0.54 – Cate kicks off the episode with an overview of Gaurav and Amit’s question.

7.00 – Cate walks our listeners through our couple’s savings, super and incomes

12.09 – When will the properties transition from negatively geared to positively geared?

15.57 – Next week’s teaser: Monthly market update for August!

20.10 – Cate shares some parallels with her own investing journey with our couple

22.35 – How can our couple fast-track their plans? Dave canvases some options

25.56 – Gold Nuggets

 

Show notes

This week our topic comes from a valued listener, Gaurav.

Gaurav and his wife have made some impressive strides in building their property portfolio since moving to Australia in 2019 by now owning 6 properties, and they’re at the stage where they are looking to achieve financial independence within the next 5 to 7 years.

“Hi Property Trio Team, I have been listening to your podcast for the last two years and have listened to every episode of the property trio previously The Property Planner, Buyer and Professor, we do miss Peter, though Mike is a great add to the team.

Our goal is to be financially independent in the next 5 to 7 years.

Are we on the right track, what are some of the steps we should take to get there in time.”

Mike steps through the specifications of the six properties in their portfolio, all the while marvelling at their acumen and sheer drive.
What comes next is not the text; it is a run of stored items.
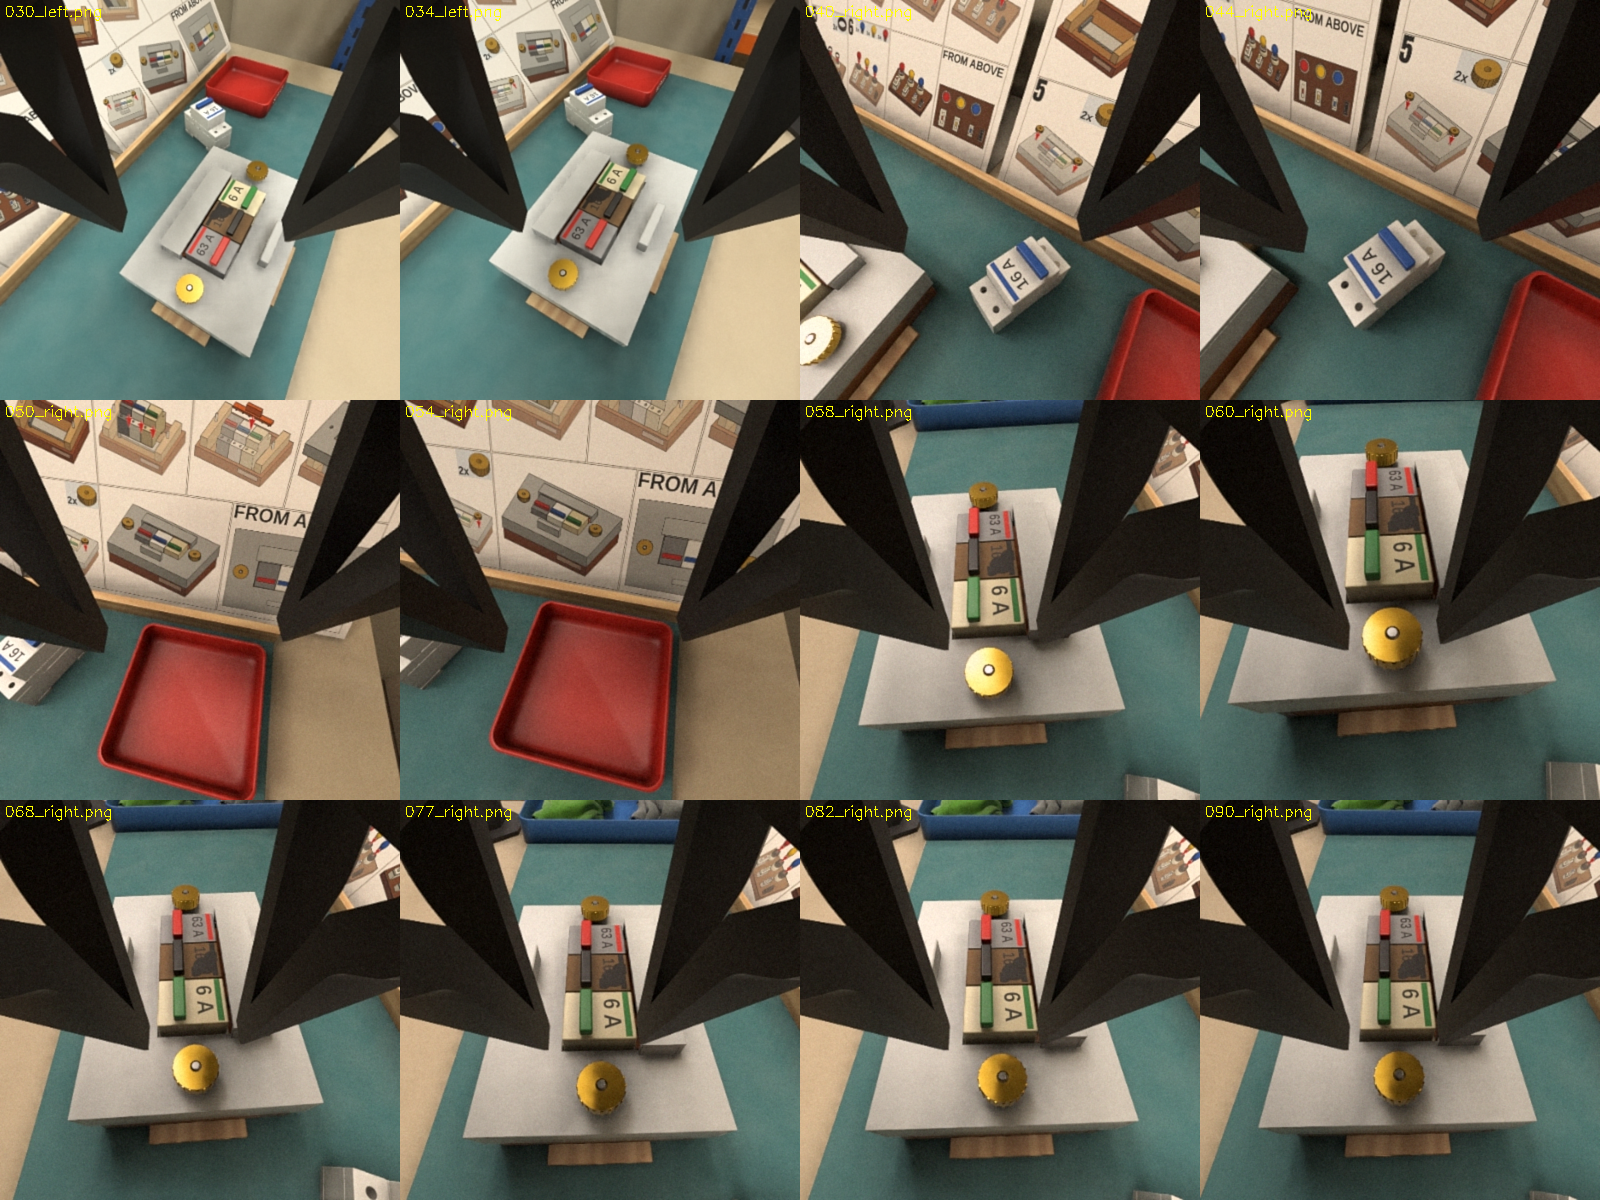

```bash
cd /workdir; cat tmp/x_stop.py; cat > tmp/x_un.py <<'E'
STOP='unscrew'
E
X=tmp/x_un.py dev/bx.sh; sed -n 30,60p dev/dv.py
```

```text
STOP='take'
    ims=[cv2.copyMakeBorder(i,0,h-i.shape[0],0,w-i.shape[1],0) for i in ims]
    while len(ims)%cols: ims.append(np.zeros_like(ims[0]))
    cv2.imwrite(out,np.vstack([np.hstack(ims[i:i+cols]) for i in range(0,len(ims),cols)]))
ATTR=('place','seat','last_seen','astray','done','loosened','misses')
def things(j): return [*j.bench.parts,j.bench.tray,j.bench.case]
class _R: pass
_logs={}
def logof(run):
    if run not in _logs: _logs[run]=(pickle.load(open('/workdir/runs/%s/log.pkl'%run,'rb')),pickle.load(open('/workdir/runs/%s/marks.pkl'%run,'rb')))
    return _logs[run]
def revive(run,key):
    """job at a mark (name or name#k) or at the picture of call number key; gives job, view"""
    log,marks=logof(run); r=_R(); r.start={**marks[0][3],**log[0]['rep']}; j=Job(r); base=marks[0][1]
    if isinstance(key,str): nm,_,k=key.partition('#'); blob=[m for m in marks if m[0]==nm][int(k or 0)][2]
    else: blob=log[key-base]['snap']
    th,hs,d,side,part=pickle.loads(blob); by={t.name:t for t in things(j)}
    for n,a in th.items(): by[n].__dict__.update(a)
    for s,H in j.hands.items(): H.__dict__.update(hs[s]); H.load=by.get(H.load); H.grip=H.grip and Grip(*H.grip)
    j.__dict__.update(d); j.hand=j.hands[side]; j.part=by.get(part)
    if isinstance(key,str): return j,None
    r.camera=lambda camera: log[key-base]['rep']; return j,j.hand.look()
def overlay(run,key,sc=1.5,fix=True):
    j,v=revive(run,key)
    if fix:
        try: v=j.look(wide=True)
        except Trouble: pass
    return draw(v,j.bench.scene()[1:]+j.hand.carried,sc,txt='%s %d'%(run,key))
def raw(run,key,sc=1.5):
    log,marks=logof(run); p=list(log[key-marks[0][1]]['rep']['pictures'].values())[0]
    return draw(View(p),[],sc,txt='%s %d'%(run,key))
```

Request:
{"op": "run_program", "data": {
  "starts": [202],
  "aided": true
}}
Their total debt sits at $3.219 million, giving them a Loan-to-Value Ratio (LVR) of about 76.6%.

This is impressive, and no mean feat!

Our couple’s rental incomes may be strong, but their debt repayments are greater, leaving them with a net monthly rental loss of $3,195. But stepping through living expenses, owner-occupied mortgage obligations, negative gearing benefits and other deductions change the figures significantly. Mike sheds more light on the associated tax benefits that Gaurav and Amit have access to.

Given that their properties are negatively geared, they’re in a position to leverage some tax benefits.

Their annual loss on the properties is approximately $38,340. With the properties being jointly owned, this loss would be split evenly, reducing both Amit and Gaurav’s taxable incomes by $19,170 each.

Given their current employment incomes, this reduction in taxable income would translate into a tax refund of about $7,092 per person. Combined, that’s a total refund of $14,184 for the year. When we break it down on a monthly basis, this refund adds an additional $1,182 to their cash flow each month. So, after factoring in this tax benefit, their after-tax surplus jumps to $6,570 per month.

This is a significant boost to their financial position, helping them manage their expenses and potentially accelerate their investment goals.

Dave steps our listeners through the outlook and timing for our amazing couple to reach cashflow-positive status with their portfolio.

Cate asks the big question: Can this couple retire within seven years?

At the seven-year mark, our couple’s projected property portfolio is valued at just shy of six million dollars, but despite this impressive figure, they aren’t in a position to retire. The Trio ponder the power of time and they mastermind some ideas for Gaurav and Amit to consider in order to optimise their retirement outcome.

“To answer their original question, I think to be conservative and provide a range, I would say that they could expect to be able to live partially to entirely off their rent in 10-15 years on their current trajectory”, says Dave.

“A big part of this picture is to maintain good savings habits.”

Dave canvases some suggestions to consider for our duo to maximise their lifestyle flexibility. Divesting doesn’t always feel great for investors, but sometimes selling assets is an important part of an investor’s long term plan.

Gold Nuggets:

Mike Mortlock’s gold nugget: Dedicating time and being decisive is the key, according to Mike.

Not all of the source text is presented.